Лекарь кивнул, отказавшись от идеи продолжать бессмысленный спор.
— Не забудьте принять лекарство, сударыня. Его нужно принять прямо сейчас, до еды.
Морщинка между бровей разгладилась и Лассель посмотрела на врача с искренней признательностью. Ведь это именно то, о чем она усиленно пыталась вспомнить — лекарство. Ну конечно же! Как любезно с его стороны напомнить ей о приеме лекарства, а то ведь она стала ужасно рассеянной в последние дни. Как кстати пришлась эта морская прогулка. Ей давно следовало отдохнуть и отвлечься от мыслей о работе.
Мысли о работе причиняли боль, поэтому она всячески их избегала.
Лассель подошла к комоду, прибитому к полу и стене при помощи больших железных скоб. Потянулась к резной шкатулке, в которой хранила баночку с медово-янтарными пилюлями. Шкатулка выглядела странно. Лассель точно помнила, что она не была такой поцарапанной. Ее будто кто-то в бешеной злобе изрезал и истыкал ножом. В груди поднялось тяжелое темное раздражение. Это все жестокие и бессмысленные выходки хмурой девушки в черном чепце, которая помогала ей расчесывать волосы — Лассель ни на минуту не усомнилась в этом, хотя и не помнила, когда та успела изуродовать вещь, принадлежающую госпоже.
— Да как она посмела? — не сдержав гнева, воскликнула она.
Судовой врач, который уже взялся за ручку двери, заинтересовался нетипичным восклицанием и вернулся.

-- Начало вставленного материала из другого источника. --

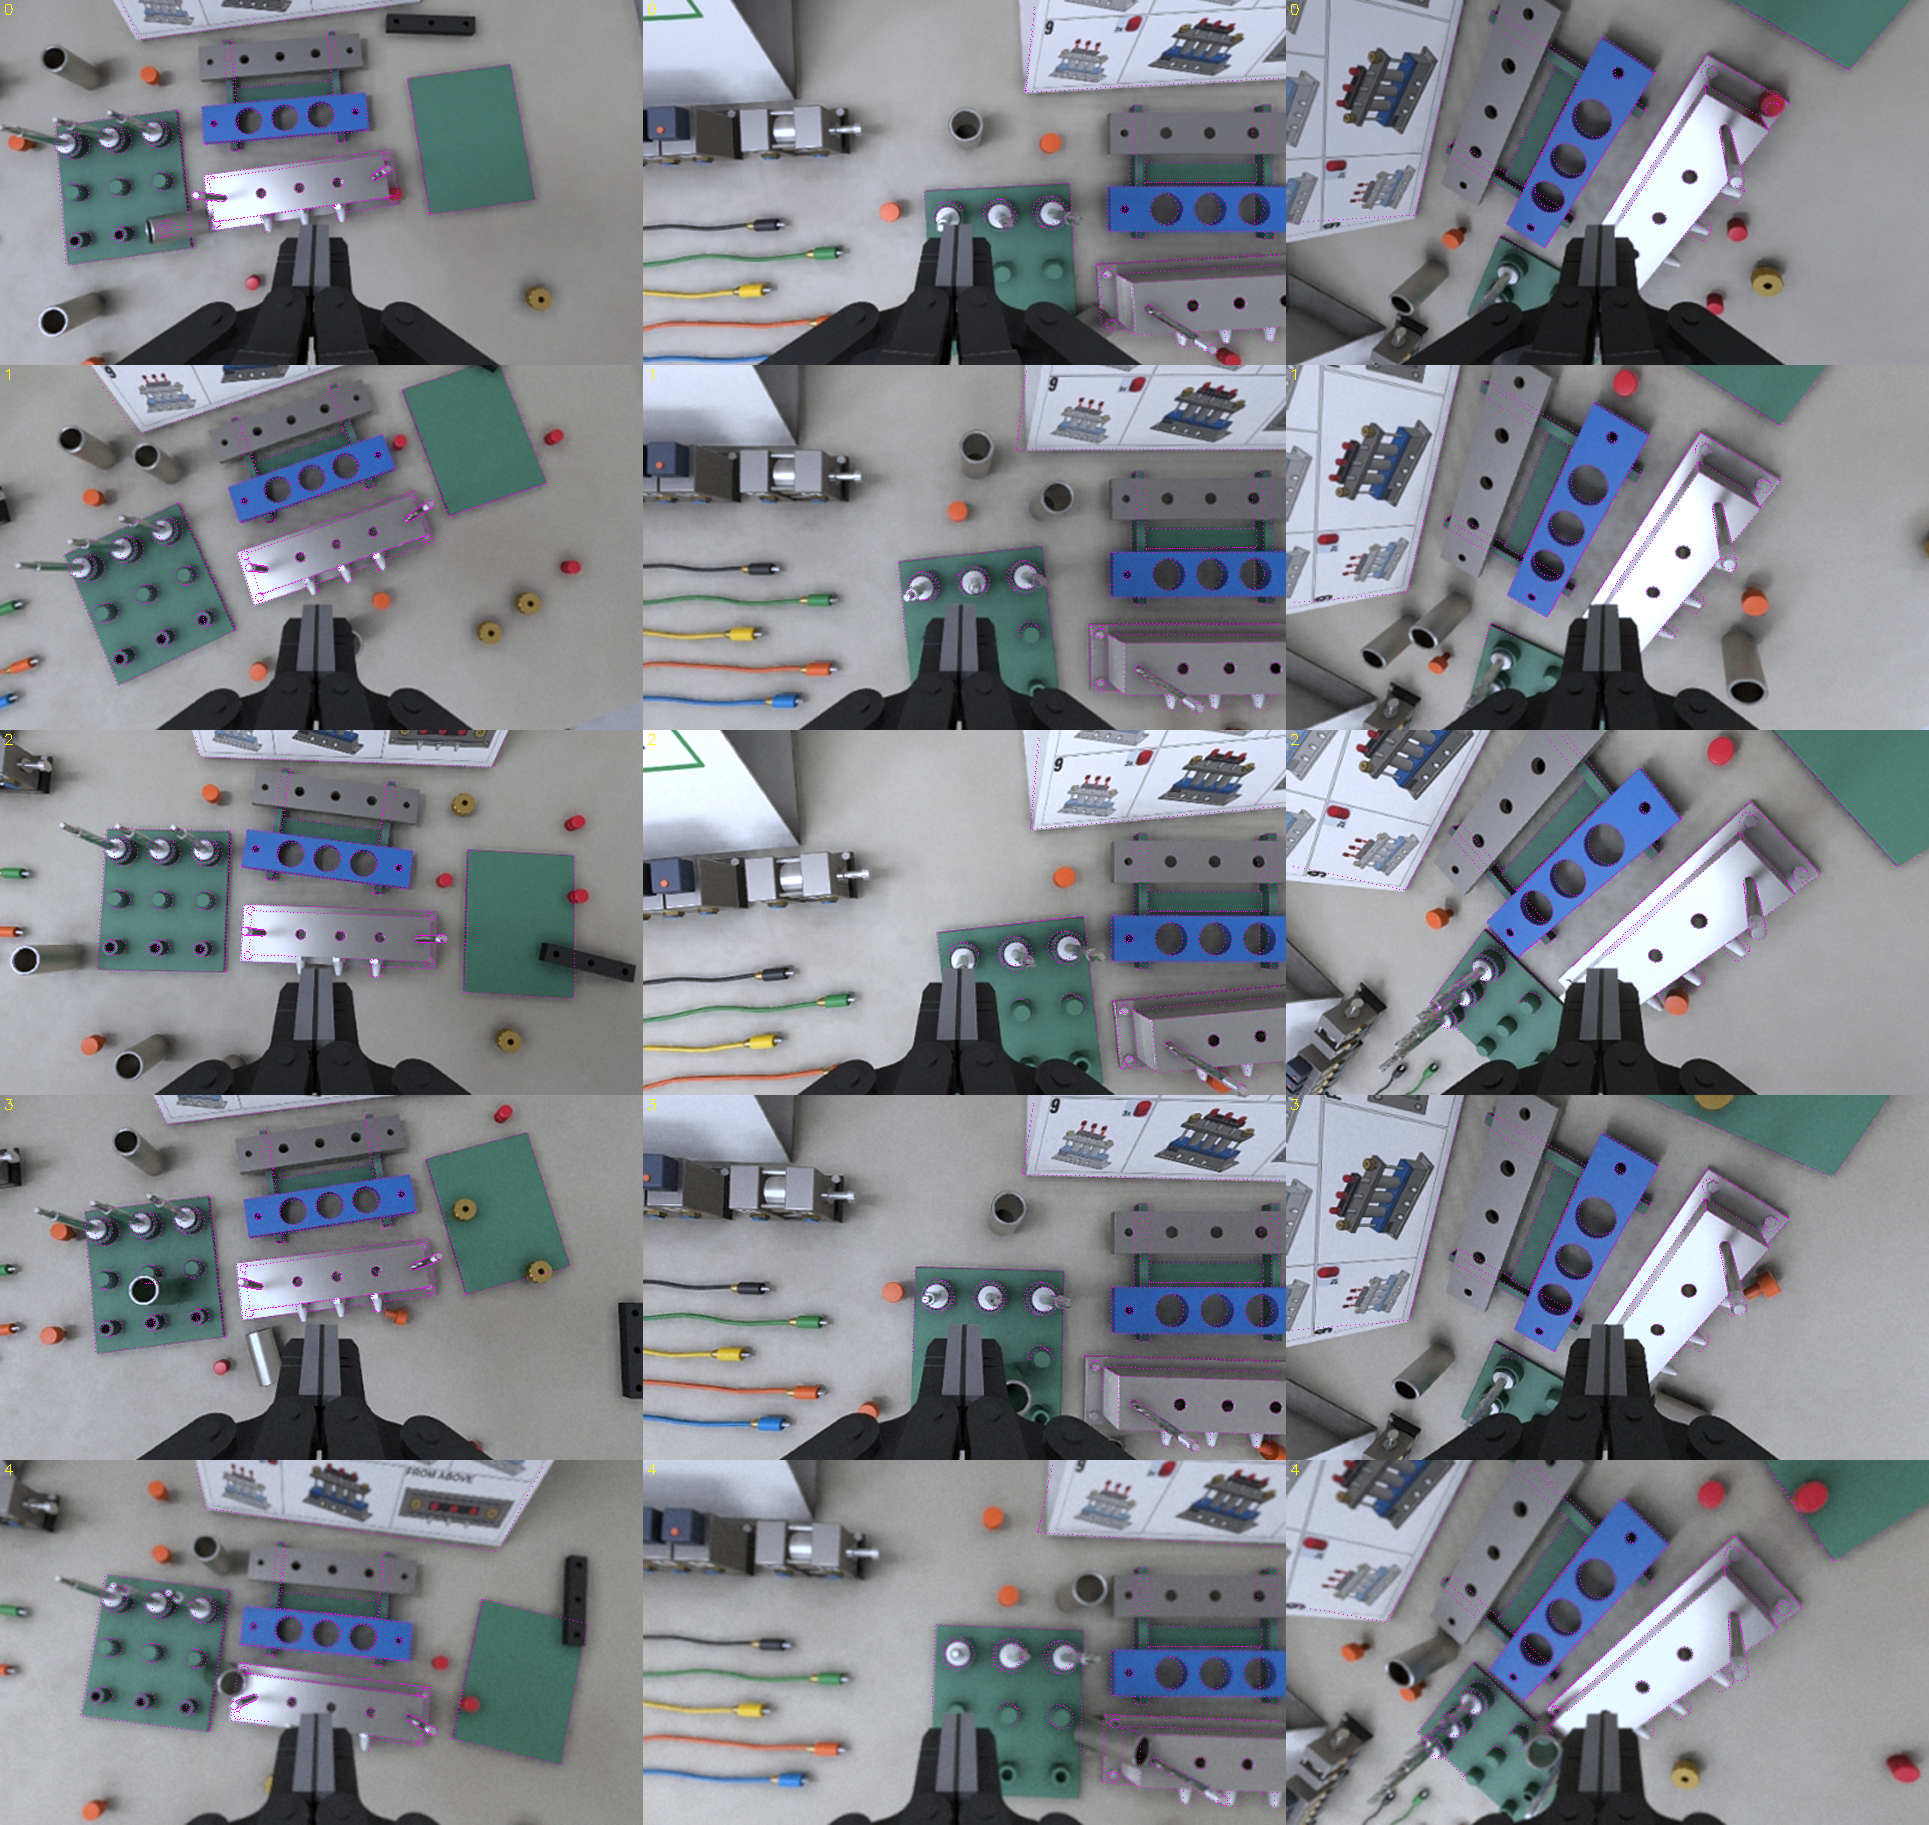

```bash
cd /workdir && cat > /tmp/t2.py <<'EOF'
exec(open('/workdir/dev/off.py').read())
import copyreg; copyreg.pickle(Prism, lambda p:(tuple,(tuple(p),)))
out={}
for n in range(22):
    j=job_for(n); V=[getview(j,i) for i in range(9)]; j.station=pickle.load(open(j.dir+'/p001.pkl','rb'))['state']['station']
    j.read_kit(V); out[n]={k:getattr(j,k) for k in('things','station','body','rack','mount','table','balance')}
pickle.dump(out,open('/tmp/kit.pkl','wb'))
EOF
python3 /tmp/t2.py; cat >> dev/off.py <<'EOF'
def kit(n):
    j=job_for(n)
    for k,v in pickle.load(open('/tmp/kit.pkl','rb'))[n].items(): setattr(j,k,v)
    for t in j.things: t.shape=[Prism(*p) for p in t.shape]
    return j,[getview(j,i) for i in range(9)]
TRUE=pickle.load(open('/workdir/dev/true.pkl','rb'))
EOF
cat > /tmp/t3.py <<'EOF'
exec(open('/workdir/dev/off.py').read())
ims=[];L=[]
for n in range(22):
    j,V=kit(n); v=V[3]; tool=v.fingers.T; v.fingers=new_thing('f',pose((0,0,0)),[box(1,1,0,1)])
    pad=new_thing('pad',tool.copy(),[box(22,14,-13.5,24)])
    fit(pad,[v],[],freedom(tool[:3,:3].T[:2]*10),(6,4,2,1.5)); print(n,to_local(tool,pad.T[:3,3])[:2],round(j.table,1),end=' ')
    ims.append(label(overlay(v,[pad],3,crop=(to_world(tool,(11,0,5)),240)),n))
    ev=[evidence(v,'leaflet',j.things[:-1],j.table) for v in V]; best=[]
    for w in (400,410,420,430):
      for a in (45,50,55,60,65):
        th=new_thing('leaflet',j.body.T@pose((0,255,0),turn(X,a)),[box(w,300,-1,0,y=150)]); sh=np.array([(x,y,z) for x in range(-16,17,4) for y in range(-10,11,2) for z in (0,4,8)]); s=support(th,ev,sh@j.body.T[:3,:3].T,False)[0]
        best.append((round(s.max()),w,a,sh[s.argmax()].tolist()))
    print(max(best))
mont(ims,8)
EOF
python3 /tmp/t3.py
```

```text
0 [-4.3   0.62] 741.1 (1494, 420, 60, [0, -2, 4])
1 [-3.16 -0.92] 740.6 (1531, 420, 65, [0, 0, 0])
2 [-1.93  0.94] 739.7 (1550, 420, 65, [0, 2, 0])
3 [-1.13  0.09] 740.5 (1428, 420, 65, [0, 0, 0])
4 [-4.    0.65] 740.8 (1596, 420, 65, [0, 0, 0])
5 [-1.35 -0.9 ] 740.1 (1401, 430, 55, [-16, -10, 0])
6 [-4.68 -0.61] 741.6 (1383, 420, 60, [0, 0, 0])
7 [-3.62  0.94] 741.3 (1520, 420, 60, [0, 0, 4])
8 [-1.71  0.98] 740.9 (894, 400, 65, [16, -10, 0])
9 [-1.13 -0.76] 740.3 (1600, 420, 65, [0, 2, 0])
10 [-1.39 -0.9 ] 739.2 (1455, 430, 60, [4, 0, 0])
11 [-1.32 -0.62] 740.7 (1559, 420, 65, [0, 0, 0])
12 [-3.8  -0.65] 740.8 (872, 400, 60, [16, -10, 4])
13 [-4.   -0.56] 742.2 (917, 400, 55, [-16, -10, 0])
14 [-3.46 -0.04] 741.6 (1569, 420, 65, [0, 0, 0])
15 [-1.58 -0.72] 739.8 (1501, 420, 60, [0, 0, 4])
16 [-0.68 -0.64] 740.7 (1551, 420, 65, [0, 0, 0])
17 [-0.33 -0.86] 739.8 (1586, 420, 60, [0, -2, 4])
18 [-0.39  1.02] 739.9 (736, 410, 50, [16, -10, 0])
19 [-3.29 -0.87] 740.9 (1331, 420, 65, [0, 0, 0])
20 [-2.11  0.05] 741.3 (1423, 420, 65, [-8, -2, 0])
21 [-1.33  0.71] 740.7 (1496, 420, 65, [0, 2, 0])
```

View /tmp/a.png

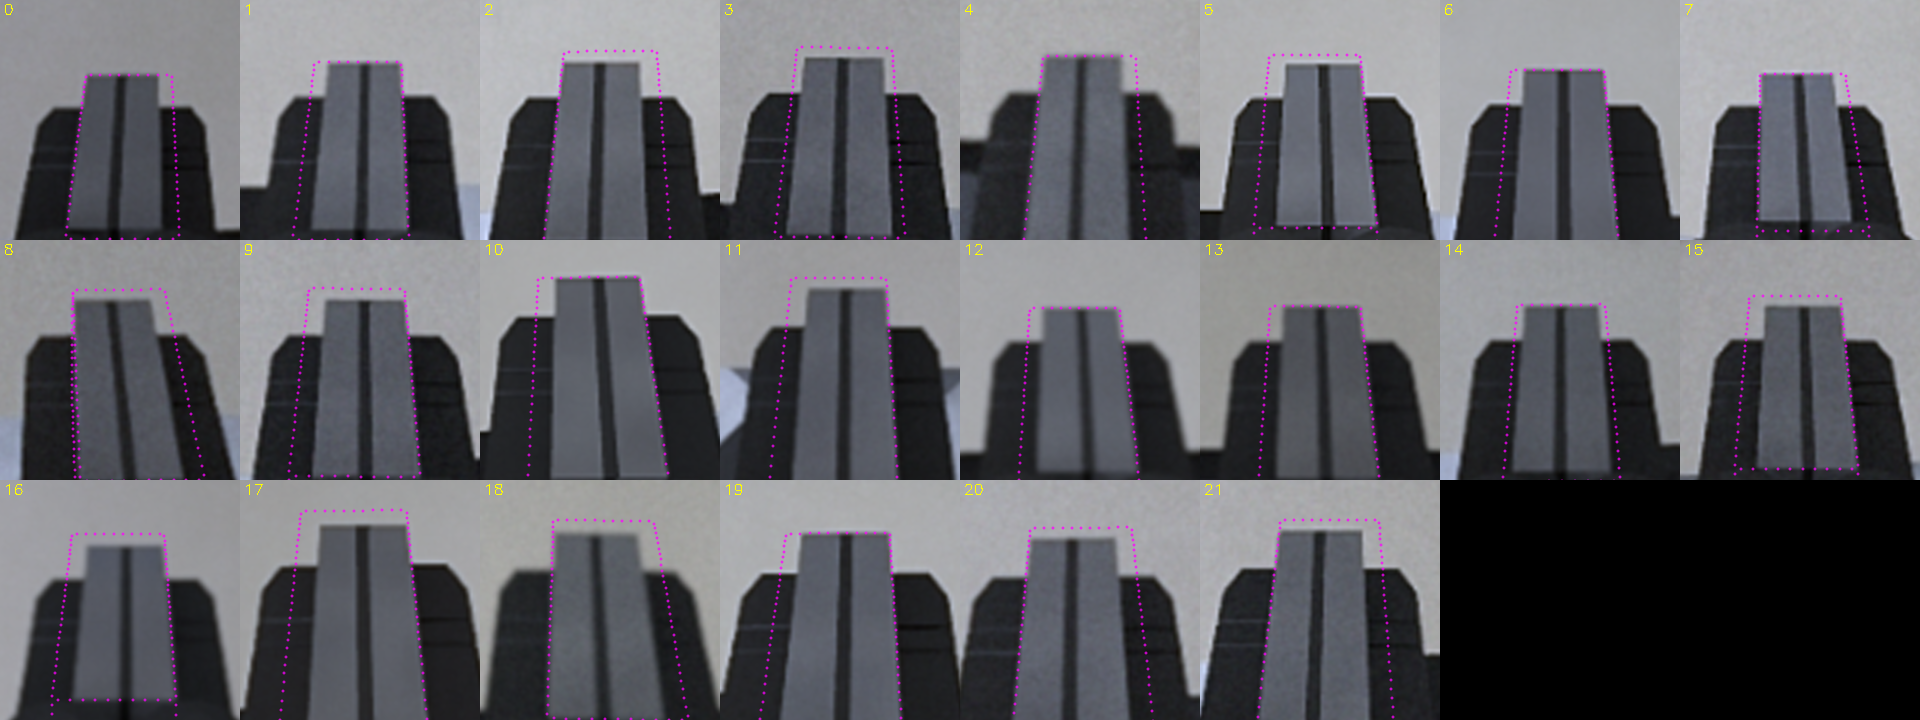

Встал рядом.
— О чем вы говорите, сударыня?
Лассель не считала нужным вмешивать постороннего мужчину в женские дела. Мужчины склонны перегибать палку в вопросах, связанных с выходками детей и слуг.
— Не беспокойтесь. Я сама с ней поговорю.
— С кем?
— Это совершенно неважно, — ровным голосом отозвалась Лассель, откидывая крышку шкатулки. Баночка с пилюлями нашлась под украшенным позолоченной резьбой гребнем для волос, а рядом, полузасыпанный шпильками для волос, лежал обрывок бумаги, сложенный вчетверо. — Смотрите, лекарство почти закончилось, — удивилась она.
— Да, верно. А это что? — указал лекарь на обрывок.
Лассель резко захлопнула крышку, поддавшись короткому, но яростному желанию прищемить протянутые куда не следует пальцы.